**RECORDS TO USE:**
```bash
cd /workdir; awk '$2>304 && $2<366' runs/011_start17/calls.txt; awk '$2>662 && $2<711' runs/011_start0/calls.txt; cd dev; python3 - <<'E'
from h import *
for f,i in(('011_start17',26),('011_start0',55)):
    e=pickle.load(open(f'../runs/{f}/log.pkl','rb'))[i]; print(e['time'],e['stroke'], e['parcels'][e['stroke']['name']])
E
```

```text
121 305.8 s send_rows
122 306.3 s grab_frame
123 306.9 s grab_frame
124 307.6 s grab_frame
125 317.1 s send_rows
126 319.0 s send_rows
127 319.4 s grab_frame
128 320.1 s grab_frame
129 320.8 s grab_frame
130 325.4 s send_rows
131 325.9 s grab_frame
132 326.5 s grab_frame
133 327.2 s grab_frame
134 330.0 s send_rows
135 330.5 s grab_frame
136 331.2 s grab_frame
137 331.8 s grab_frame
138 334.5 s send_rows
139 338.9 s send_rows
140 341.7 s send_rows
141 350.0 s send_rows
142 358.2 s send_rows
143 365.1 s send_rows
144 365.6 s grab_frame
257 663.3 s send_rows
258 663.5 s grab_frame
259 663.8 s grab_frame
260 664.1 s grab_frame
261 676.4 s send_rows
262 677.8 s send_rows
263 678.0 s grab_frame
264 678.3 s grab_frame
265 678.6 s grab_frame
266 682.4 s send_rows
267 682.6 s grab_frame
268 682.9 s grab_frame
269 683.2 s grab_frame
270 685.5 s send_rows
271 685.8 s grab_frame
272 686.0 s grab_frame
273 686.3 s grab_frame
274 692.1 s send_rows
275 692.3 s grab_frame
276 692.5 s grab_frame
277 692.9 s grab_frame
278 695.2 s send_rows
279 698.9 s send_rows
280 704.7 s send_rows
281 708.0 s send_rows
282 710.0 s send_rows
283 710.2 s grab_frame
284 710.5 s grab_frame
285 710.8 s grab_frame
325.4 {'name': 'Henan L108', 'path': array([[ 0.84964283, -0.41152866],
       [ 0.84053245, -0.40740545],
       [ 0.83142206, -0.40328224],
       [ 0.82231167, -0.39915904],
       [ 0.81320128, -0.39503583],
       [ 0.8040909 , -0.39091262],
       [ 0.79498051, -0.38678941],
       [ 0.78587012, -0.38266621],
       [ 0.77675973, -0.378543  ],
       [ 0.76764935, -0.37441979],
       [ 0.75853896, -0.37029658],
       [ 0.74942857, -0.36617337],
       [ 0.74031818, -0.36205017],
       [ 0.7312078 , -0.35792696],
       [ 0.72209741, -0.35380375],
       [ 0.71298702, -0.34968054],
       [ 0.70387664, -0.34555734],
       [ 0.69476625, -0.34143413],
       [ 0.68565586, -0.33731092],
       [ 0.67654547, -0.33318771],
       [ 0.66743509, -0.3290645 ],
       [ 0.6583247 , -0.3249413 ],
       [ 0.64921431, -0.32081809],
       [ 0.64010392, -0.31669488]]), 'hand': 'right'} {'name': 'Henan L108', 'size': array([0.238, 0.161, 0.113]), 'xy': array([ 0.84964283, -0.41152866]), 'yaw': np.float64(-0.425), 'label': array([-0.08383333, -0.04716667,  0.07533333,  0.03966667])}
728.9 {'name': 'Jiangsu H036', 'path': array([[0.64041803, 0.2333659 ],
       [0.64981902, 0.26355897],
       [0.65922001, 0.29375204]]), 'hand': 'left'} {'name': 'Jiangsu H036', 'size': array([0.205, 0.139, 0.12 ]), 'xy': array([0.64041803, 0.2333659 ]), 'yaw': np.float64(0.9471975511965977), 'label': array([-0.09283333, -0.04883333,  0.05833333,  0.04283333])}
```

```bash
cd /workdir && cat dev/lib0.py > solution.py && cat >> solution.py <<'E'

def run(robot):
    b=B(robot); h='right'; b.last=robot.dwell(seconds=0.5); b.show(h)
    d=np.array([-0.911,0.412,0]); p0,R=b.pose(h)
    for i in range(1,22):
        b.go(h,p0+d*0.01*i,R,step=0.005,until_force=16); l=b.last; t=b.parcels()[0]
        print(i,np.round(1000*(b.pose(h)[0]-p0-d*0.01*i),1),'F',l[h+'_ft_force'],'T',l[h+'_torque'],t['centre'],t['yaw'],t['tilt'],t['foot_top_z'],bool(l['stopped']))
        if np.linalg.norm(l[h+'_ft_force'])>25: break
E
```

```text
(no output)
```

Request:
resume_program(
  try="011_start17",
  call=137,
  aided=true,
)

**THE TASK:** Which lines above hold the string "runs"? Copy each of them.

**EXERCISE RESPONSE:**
cd /workdir; awk '$2>304 && $2<366' runs/011_start17/calls.txt; awk '$2>662 && $2<711' runs/011_start0/calls.txt; cd dev; python3 - <<'E'
    e=pickle.load(open(f'../runs/{f}/log.pkl','rb'))[i]; print(e['time'],e['stroke'], e['parcels'][e['stroke']['name']])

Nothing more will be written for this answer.